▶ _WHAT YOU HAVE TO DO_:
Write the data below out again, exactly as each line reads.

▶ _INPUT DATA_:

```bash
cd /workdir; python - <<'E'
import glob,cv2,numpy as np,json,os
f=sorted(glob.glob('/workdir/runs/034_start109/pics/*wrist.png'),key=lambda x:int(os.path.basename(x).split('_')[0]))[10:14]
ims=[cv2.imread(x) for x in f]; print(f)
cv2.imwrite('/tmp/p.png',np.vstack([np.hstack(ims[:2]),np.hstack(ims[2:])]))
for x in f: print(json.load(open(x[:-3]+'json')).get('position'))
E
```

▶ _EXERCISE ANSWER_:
```bash
cd /workdir; python - <<'E'
import glob,cv2,numpy as np,json,os
f=sorted(glob.glob('/workdir/runs/034_start109/pics/*wrist.png'),key=lambda x:int(os.path.basename(x).split('_')[0]))[10:14]
ims=[cv2.imread(x) for x in f]; print(f)
cv2.imwrite('/tmp/p.png',np.vstack([np.hstack(ims[:2]),np.hstack(ims[2:])]))
for x in f: print(json.load(open(x[:-3]+'json')).get('position'))
E
```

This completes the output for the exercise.